Tanta felicidad sólo
podía culminarse con un hijo y, en la primavera de 1911, Lisa quedaba
embarazada.
El niño nacería
muerto.
Sería sólo el
primero.
Sólo el espíritu
tranquilo de la pareja, su apoyo constante y el amor que se profesaban pudieron
evitar que aquella maldición rompiera el matrimonio. Cuatro abortos en un plazo
de diez años, hasta el punto que los médicos ya habían desaconsejado muy
seriamente seguir intentándolo.
Tras el amargo
trago, la pareja decidió conformarse. Dios, les decía el padre Humbert, les
había dado el uno al otro, y aunque estaba seguro de que serían unos padres
magníficos, Él parecía tener otros planes para ellos.
En 1925, ese plan
se haría realidad.
“Mi pequeño
milagro”, lo llamaría siempre su madre. Un hijo inesperado a una edad que, en
aquella época, no era ya esperable tener hijos. Lisa contaba 35 años y su
embarazo fue considerado de alto riesgo, por los antecedentes y por la edad
tardía. En contra de todo pronóstico, se produjo sin ninguna complicación.
“Mi pequeño
milagro”, repetía la madre mientras acunaba la pequeña cría desnuda aún de
pelaje. Un niño nacido con la sombra de cuatro hermanos muertos a sus espaldas.
“Se llamará Johnatan, como mi padre” dijo Charles. Y recibió así la sombra de
un abuelo transformado en leyenda como manto a llevar para toda su vida.
Johnatan Lindstörm
mostró desde muy pequeño una actitud sorprendente para las matemáticas.

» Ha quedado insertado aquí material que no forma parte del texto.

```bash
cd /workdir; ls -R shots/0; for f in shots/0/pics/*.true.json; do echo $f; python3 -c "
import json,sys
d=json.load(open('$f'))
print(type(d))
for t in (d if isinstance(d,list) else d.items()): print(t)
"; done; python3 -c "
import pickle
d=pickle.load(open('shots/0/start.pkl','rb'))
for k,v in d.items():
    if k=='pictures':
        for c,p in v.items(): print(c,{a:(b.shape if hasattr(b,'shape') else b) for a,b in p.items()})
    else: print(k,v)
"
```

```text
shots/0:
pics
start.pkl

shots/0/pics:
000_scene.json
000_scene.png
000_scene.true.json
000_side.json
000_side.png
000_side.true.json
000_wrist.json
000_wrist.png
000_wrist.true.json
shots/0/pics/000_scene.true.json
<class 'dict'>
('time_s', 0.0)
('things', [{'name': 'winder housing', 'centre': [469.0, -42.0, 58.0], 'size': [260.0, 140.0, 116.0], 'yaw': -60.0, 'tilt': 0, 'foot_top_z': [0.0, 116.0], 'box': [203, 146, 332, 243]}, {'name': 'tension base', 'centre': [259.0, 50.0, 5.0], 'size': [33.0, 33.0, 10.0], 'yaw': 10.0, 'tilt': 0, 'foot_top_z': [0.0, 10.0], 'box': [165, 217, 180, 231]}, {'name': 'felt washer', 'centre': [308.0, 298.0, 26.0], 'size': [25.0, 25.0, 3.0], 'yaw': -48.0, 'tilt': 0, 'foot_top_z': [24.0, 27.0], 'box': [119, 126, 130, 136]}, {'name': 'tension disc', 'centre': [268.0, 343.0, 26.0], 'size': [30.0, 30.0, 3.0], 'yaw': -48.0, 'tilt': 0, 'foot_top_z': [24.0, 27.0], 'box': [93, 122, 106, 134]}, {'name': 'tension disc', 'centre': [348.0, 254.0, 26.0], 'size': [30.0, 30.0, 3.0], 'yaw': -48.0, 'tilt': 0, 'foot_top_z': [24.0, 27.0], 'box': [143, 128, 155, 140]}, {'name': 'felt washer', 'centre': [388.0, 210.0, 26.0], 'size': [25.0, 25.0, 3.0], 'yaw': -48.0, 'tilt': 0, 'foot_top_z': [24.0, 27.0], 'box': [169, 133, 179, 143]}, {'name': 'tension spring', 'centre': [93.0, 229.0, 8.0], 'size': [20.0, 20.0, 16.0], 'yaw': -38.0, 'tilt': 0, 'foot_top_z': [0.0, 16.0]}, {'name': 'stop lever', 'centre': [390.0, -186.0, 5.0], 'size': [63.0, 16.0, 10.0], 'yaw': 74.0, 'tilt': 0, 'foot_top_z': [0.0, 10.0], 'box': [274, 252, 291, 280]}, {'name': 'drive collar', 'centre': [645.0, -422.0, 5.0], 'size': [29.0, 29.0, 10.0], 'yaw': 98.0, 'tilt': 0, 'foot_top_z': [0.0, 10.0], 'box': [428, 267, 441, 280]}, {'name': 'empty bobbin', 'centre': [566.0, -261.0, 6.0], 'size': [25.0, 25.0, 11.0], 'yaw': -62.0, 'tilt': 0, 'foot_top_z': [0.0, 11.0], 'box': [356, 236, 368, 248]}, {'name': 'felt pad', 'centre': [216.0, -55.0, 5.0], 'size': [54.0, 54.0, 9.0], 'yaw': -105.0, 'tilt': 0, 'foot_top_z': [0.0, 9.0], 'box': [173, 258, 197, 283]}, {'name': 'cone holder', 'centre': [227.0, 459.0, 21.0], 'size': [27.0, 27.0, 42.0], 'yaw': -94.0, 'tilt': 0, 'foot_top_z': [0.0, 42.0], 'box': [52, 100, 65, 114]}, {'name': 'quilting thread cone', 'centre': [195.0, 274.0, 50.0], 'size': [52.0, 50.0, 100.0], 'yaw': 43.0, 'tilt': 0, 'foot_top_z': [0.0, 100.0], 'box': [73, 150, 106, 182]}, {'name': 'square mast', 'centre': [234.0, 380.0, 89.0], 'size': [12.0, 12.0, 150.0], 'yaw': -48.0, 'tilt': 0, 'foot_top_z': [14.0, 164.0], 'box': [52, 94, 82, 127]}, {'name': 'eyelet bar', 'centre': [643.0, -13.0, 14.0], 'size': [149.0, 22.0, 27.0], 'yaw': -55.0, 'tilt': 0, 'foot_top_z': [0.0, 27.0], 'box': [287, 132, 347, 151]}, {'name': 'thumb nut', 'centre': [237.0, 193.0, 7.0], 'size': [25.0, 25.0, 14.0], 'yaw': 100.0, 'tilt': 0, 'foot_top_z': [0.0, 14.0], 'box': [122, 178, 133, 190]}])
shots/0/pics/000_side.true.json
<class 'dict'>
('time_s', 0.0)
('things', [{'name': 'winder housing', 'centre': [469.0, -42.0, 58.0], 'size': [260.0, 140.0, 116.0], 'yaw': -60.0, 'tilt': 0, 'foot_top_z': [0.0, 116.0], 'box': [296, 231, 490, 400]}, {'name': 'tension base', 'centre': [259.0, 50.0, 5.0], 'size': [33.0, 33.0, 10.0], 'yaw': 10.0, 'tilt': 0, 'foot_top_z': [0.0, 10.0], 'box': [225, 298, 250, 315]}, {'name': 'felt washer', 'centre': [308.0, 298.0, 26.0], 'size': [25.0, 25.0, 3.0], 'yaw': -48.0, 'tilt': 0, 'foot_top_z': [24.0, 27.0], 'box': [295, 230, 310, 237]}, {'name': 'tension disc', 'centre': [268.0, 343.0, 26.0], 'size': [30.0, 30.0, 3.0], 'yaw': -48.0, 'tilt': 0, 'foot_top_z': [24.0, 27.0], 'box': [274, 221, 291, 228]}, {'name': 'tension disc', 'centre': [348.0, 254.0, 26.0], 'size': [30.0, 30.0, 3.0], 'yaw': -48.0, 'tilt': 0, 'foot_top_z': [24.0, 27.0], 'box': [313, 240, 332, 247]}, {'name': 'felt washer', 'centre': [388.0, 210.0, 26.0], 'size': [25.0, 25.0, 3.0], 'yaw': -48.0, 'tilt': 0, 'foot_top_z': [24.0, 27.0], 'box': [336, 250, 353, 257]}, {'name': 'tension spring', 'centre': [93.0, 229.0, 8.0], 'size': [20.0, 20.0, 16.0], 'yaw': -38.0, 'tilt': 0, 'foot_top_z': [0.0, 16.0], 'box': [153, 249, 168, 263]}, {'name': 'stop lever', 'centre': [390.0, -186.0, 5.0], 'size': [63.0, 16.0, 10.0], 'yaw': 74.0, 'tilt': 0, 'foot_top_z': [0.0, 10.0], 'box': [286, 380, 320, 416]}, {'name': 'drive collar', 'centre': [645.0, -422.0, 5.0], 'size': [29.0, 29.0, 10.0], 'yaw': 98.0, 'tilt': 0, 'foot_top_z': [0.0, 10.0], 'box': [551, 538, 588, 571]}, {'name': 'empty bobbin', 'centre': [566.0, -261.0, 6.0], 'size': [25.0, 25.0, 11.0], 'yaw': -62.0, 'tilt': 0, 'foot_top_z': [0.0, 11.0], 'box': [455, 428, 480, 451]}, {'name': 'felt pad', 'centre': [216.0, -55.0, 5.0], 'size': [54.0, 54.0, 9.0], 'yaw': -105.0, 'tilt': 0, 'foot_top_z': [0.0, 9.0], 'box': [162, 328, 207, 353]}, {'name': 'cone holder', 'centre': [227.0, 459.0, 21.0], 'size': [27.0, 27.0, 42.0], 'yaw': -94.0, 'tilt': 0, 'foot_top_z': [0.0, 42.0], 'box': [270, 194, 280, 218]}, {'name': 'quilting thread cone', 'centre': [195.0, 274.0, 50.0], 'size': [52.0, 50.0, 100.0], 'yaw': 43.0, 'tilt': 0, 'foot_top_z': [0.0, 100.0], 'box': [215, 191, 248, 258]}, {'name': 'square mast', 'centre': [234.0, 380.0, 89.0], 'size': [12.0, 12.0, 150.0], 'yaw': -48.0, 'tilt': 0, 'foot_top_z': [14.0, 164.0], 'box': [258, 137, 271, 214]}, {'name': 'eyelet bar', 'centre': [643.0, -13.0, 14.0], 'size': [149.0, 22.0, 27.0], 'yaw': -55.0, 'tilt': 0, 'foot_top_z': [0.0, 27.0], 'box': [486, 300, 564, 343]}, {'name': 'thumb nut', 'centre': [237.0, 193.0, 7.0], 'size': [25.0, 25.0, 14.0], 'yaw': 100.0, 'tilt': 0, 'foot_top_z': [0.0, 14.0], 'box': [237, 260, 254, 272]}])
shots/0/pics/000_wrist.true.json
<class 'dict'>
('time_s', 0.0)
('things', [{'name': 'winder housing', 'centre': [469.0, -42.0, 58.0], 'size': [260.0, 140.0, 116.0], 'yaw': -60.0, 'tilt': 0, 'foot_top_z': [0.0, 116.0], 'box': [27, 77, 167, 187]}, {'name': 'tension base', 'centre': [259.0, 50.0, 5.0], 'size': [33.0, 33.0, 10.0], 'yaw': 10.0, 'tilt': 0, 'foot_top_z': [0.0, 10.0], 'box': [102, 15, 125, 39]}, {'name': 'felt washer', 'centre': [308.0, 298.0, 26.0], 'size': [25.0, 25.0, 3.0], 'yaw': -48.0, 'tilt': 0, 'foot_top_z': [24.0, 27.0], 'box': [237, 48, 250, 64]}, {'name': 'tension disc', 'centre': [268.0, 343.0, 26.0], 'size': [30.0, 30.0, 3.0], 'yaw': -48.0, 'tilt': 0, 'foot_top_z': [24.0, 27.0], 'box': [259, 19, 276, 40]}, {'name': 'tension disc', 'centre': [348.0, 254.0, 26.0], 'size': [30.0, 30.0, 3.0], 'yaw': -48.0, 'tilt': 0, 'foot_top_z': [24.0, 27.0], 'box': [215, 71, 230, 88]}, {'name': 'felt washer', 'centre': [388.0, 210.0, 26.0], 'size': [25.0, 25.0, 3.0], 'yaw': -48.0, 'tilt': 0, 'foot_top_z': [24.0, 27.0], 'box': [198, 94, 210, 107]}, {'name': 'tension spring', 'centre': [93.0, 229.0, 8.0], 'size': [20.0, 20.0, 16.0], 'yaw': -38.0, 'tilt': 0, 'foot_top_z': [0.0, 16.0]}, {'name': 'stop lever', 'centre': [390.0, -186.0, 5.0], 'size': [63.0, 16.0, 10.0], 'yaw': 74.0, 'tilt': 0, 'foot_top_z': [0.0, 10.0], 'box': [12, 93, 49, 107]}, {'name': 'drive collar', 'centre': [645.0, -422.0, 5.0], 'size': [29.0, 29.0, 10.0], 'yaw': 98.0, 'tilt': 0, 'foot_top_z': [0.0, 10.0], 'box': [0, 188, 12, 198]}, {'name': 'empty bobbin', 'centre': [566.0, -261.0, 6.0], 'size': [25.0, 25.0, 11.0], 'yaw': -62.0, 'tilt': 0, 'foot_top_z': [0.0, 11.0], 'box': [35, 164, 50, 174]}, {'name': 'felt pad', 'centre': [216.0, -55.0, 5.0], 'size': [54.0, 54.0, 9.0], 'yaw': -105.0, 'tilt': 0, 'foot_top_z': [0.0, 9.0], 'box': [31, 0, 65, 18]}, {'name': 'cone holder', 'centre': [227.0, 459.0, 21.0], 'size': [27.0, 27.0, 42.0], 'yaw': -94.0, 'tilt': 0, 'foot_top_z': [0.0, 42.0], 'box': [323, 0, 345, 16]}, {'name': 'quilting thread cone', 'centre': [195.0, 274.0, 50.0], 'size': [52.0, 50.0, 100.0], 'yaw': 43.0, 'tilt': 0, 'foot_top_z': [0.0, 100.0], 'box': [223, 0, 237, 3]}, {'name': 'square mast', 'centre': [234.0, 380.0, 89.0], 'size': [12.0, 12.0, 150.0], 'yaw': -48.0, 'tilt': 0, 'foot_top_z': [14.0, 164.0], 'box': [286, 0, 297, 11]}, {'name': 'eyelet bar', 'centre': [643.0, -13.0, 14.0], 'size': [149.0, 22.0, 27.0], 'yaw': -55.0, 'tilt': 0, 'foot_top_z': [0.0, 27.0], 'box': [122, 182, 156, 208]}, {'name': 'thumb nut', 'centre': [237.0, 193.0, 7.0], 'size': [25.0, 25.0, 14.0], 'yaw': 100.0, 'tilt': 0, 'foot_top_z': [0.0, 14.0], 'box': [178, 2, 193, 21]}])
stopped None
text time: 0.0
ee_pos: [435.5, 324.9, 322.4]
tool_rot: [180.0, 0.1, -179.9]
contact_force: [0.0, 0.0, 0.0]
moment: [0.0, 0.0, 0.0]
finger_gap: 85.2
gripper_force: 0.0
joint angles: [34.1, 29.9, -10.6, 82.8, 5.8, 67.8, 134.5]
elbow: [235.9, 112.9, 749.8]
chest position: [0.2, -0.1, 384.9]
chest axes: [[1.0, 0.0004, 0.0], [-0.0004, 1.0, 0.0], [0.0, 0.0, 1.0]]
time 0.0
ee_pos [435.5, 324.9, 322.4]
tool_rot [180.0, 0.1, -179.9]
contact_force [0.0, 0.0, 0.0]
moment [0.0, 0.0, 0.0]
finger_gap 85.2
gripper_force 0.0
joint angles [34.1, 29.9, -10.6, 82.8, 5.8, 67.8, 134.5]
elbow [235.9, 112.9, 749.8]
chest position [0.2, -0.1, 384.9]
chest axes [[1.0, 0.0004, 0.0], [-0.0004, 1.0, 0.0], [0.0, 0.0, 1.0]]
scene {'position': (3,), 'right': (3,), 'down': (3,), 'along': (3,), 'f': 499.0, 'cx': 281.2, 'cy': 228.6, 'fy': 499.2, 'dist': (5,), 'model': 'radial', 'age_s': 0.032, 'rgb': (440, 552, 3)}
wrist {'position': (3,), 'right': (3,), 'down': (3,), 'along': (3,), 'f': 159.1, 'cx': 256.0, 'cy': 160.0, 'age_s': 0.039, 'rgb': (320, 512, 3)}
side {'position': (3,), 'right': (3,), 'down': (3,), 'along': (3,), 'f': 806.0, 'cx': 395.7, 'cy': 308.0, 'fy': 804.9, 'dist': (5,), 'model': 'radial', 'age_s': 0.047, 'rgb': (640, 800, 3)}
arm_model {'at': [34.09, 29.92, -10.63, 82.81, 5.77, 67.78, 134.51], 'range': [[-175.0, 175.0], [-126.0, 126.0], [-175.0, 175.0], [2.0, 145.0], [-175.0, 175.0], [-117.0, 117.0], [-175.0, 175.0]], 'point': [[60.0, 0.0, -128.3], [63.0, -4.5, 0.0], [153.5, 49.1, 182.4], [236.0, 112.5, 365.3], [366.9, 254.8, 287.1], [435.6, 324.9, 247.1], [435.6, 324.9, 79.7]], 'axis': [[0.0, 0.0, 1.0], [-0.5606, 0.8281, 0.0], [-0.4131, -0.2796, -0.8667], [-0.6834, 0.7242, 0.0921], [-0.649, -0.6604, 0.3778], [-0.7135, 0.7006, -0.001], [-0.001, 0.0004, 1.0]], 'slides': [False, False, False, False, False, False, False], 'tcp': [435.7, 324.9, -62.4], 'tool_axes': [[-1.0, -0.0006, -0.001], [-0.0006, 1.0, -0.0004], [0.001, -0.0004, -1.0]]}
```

Ignorante de la verdad, cada nuevo éxito matemático de su hijo (notas
excelentes, concursos de cálculo y menciones de sus profesores) era celebrado
por Charles con la misma frase. “Igualito que su abuelo”. Y justo después
sonreía con orgullo de ver que aquel pequeño milagro había heredado la grandeza
a la que él no se había atrevido a aspirar.
Poco podía saber él
que el genio matemático de Johnatan le acercaba mucho más a Thomas, su
bisabuelo, al que se parecía hasta en los gestos que realizaba.
Poco a poco, la
humilde vivienda de los Lindstörm se fue rodeando de otras familias humildes,
familias de inmigrantes de todos los pelajes. El pequeño armiño se sintió desde
siempre desplazado por sus vecinos y compañeros de la escuela. Su miopía y su
físico lo alejaban de los deportes. Su habilidad con las matemáticas lo volvía
particularmente impopular. El progresivo sentimiento de prepotencia que había
saltado cuatro generaciones coronaba una forma de ser que le transformaba en
frecuente blanco de burlas de sus compañeros.
Para cuando estalló
la guerra, el joven contaba ya catorce años. Durante un tiempo, la propaganda
militar y los sueños de gloria le atraían, pero su miopía fue un impedimento
para el reclutamiento y desde ese rechazo cultivó el desprecio por los
estamentos militares que le habían negado su sueño de gloria.
Poco después otro
sueño vendría a sustituir al ejército. Sus aptitudes matemáticas no habían pasado
desapercibidas a cierta profesora de origen danés, que sentía mucho afecto por
aquel roedor de apellido nórdico, y había solicitado en su nombre una beca para
la prestigiosa Chicago Booth School of Business. La beca fue aceptada, para
henchir aún más el orgullo de su padre y abrirle una puerta lejos de aquel
barrio, cada vez más deprimido y excluyente para Johnatan.
Johnatan recordaría
siempre el invierno de 1939 como la mejor época de su vida. Hasta ese momento,
el joven no había dado mayor importancia al hecho de que su pelaje se teñía de
blanco en invierno. Pero ese color de pelaje no había pasado desapercibido para
Edward Fletcher, estudiante un año por encima suya, y líder indiscutible de una
hermandad del campus universitario.
Edward, un zorro de
las nieves, se acercó a Johnatan casi al principio del año escolar. Cínico y
escarmentado por las bromas constantes de su entorno, al principio el armiño
estuvo receloso. Pero junto a Edward venía Viola, su hermana pequeña.
“Ey, Lindstörm,
porque ese es tu apellido, ¿no?”
En aquella ocasión
no lo percibió, pero mucho tiempo después aquello se hizo evidente, y la
evidencia contaminó todo recuerdo de la relación con los hermanos Fletcher.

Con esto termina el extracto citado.